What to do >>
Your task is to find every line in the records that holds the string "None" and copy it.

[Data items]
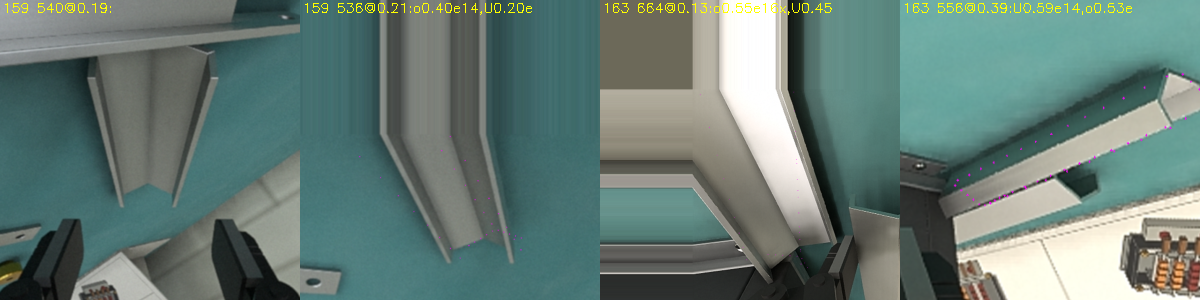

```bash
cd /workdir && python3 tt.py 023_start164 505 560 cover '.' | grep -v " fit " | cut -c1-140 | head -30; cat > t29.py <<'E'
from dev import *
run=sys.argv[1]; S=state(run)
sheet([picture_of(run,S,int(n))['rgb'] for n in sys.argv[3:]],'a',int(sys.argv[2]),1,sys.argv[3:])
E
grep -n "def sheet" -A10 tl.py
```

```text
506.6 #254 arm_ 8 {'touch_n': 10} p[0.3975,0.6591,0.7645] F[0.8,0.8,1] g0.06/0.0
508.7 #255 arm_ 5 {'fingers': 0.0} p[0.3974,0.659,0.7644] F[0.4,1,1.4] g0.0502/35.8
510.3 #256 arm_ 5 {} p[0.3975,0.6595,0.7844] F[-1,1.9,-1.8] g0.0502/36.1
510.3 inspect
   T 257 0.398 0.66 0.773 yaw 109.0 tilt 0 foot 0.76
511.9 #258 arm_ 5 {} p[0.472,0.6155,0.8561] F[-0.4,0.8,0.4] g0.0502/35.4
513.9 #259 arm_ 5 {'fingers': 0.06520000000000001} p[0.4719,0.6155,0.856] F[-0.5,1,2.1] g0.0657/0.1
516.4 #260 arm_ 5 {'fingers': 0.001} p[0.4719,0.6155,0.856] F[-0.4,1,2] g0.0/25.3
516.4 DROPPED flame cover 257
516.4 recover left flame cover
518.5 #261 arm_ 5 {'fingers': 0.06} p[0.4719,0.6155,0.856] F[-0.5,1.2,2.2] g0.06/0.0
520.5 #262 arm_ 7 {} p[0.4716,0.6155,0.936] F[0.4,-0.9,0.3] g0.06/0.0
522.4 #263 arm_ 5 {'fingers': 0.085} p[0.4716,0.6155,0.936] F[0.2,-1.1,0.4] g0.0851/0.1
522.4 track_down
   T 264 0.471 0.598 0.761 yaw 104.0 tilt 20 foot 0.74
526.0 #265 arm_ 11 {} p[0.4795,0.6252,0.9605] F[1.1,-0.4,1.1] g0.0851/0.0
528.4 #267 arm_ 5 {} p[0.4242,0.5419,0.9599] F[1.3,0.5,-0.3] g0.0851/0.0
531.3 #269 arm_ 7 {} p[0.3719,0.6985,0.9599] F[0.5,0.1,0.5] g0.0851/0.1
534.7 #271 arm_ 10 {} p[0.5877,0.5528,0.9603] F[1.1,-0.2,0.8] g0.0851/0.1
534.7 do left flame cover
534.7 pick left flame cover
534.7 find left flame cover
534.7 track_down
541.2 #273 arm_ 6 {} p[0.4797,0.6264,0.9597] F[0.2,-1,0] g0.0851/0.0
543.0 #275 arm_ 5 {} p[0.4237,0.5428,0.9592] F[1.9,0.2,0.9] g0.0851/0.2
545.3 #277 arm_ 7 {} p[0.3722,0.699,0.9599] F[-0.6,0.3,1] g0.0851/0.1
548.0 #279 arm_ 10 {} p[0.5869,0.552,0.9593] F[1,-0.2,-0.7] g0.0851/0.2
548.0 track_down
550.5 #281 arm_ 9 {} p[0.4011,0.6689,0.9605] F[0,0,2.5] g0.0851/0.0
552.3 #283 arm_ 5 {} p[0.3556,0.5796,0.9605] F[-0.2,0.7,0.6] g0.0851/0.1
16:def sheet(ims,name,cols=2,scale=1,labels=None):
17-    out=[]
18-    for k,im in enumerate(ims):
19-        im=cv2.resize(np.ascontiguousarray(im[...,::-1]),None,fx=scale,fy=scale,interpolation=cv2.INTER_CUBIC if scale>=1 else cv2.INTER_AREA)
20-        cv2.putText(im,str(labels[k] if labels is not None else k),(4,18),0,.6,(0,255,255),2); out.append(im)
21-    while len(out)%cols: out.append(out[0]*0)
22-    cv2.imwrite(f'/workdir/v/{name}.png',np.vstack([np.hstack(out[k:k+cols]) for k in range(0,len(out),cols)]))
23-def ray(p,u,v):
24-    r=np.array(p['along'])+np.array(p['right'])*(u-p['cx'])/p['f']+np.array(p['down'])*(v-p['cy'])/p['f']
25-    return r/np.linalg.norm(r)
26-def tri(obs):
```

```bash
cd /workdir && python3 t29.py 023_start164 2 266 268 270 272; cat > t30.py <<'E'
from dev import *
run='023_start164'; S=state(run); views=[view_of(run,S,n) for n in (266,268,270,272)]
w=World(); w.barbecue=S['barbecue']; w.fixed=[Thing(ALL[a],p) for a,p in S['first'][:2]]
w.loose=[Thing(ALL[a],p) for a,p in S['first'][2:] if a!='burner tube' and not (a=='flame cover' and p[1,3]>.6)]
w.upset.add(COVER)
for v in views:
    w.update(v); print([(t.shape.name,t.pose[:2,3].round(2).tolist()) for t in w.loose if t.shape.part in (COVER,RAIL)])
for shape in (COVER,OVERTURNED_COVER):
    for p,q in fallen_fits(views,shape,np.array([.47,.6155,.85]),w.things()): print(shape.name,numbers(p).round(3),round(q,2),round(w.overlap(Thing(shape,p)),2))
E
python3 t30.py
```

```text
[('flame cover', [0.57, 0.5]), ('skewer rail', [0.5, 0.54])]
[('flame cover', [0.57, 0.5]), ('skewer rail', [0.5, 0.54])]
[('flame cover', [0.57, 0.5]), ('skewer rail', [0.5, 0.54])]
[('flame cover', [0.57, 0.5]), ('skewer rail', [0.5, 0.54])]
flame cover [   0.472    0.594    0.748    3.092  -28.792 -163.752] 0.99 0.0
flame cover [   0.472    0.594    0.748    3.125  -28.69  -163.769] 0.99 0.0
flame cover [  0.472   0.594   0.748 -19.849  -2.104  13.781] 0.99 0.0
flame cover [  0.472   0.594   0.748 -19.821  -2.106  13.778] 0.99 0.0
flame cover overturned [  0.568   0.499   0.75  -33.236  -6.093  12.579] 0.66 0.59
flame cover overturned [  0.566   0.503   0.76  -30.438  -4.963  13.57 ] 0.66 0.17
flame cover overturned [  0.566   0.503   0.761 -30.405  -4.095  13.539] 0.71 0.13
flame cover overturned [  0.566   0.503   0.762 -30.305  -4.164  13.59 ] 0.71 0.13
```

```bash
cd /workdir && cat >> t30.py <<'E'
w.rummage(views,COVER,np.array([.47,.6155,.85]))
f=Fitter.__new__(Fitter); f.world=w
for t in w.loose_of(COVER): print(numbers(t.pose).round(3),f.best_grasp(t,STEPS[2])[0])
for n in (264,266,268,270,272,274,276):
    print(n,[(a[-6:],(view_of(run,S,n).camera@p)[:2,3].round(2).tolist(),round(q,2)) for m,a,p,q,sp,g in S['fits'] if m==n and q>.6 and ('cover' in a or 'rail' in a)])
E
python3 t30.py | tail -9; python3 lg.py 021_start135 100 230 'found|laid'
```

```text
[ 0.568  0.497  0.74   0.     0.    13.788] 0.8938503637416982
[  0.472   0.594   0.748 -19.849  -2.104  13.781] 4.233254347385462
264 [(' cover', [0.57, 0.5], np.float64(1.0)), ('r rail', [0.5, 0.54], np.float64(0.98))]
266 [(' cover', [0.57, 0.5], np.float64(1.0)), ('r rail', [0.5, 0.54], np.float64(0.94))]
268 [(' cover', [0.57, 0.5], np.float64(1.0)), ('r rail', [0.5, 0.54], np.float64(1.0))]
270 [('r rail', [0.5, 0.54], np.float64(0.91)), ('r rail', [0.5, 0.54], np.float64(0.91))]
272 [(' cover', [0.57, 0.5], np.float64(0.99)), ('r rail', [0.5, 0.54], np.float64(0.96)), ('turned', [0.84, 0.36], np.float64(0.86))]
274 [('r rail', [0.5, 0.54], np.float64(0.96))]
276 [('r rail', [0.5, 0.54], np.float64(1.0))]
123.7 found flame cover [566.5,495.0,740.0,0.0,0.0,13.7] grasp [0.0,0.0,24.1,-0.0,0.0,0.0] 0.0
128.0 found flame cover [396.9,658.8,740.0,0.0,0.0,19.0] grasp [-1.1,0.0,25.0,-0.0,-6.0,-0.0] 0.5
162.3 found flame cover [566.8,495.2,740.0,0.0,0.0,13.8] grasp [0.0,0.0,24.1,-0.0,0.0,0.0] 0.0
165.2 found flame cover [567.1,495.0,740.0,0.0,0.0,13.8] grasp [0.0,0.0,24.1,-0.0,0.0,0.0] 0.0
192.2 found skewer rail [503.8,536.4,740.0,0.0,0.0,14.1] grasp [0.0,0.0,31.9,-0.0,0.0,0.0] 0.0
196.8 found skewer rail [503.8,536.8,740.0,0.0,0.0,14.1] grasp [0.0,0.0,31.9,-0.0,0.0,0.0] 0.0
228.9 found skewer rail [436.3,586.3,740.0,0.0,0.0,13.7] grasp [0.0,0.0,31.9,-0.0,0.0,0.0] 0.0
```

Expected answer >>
16:def sheet(ims,name,cols=2,scale=1,labels=None):
19-        im=cv2.resize(np.ascontiguousarray(im[...,::-1]),None,fx=scale,fy=scale,interpolation=cv2.INTER_CUBIC if scale>=1 else cv2.INTER_AREA)
20-        cv2.putText(im,str(labels[k] if labels is not None else k),(4,18),0,.6,(0,255,255),2); out.append(im)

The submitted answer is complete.